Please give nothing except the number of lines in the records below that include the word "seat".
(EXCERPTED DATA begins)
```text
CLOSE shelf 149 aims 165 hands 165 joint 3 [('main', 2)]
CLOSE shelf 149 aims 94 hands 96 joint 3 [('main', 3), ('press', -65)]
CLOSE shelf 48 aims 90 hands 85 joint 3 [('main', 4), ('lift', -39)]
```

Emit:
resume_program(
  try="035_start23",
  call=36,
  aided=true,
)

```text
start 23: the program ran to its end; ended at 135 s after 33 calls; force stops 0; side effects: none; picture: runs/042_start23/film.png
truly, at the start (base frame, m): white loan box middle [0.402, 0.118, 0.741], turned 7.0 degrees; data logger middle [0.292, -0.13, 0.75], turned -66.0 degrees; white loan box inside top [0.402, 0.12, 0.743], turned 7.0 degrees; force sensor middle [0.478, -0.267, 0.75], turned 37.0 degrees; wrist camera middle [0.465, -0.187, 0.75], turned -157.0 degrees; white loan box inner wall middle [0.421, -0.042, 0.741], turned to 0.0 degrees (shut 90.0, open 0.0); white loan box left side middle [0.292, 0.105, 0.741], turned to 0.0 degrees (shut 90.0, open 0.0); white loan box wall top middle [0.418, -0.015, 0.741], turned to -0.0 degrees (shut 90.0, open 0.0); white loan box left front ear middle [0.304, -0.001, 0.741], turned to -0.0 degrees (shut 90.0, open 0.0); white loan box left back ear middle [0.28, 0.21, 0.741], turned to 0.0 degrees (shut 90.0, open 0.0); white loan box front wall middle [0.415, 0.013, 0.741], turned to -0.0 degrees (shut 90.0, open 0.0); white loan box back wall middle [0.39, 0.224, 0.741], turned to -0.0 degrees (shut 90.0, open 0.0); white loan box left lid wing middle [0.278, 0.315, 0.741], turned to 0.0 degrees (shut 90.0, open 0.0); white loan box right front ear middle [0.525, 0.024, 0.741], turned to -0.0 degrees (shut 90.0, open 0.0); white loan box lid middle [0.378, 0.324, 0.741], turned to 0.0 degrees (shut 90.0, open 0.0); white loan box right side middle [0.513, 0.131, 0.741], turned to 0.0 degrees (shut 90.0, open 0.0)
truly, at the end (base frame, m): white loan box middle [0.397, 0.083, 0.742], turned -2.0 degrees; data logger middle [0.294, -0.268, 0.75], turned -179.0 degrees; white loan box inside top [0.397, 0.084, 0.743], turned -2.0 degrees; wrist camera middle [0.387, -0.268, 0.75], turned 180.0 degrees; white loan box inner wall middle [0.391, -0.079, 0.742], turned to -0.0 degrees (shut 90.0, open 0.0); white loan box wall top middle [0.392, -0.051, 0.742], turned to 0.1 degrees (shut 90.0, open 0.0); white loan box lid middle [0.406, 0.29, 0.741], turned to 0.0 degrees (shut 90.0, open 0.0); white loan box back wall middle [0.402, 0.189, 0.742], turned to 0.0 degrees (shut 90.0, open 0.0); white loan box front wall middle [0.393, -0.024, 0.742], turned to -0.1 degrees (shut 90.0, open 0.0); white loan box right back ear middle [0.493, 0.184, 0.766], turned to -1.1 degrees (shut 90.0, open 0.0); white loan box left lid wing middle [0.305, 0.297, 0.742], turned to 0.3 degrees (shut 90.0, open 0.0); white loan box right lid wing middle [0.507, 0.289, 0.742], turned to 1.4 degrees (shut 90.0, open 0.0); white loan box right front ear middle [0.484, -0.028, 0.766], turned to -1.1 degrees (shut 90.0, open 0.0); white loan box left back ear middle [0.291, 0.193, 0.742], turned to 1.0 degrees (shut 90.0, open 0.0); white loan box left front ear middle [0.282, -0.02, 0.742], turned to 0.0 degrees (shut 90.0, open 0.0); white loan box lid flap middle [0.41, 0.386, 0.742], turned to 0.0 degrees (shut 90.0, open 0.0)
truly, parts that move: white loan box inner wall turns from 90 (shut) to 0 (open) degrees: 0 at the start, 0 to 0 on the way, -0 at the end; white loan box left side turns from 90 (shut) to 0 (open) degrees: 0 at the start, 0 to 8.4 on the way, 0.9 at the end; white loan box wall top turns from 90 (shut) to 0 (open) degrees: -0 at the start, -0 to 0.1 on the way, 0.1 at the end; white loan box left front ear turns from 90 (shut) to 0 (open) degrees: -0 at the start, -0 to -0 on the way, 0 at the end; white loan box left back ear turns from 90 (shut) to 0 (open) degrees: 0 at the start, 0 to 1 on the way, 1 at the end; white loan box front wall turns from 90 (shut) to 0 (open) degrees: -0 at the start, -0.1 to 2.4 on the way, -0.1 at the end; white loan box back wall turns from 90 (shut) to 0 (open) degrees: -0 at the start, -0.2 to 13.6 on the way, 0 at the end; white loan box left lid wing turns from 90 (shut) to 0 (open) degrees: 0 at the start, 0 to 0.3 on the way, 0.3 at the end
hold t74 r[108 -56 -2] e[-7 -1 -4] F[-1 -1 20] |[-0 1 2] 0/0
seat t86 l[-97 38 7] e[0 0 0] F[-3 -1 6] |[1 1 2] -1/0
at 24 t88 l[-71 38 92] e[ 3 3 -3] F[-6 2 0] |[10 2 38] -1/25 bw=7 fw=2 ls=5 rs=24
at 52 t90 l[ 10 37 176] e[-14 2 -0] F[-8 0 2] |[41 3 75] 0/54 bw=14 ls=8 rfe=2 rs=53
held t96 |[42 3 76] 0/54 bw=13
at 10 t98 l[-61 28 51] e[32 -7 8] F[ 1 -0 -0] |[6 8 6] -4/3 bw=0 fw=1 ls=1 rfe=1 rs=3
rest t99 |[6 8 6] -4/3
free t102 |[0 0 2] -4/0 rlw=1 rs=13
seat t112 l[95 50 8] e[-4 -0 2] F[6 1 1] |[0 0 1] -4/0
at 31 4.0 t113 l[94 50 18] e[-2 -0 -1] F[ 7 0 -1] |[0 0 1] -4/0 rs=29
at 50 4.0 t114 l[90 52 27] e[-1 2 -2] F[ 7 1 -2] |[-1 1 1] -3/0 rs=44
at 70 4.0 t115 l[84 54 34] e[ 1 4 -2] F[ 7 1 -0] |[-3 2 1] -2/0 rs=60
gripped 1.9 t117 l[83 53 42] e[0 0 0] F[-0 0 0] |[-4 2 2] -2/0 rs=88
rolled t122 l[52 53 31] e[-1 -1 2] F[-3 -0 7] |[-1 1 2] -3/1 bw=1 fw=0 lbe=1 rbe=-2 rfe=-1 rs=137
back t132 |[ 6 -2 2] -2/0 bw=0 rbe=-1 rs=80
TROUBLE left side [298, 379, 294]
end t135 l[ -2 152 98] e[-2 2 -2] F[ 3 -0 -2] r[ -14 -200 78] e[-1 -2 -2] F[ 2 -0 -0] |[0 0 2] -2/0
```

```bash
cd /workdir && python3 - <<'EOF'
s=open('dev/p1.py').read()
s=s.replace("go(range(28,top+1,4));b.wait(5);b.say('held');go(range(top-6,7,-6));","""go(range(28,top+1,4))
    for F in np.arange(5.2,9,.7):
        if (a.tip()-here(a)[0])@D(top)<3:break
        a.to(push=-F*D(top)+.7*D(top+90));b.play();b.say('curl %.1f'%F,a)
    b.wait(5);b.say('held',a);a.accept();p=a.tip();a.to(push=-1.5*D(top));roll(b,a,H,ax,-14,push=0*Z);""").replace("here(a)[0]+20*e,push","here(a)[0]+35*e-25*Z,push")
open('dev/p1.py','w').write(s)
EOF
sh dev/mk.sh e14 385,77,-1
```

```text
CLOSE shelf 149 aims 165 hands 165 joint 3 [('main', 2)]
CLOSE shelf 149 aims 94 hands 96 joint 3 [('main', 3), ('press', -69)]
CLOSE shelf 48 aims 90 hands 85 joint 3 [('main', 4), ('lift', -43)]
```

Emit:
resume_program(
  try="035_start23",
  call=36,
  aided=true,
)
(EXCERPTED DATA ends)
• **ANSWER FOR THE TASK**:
2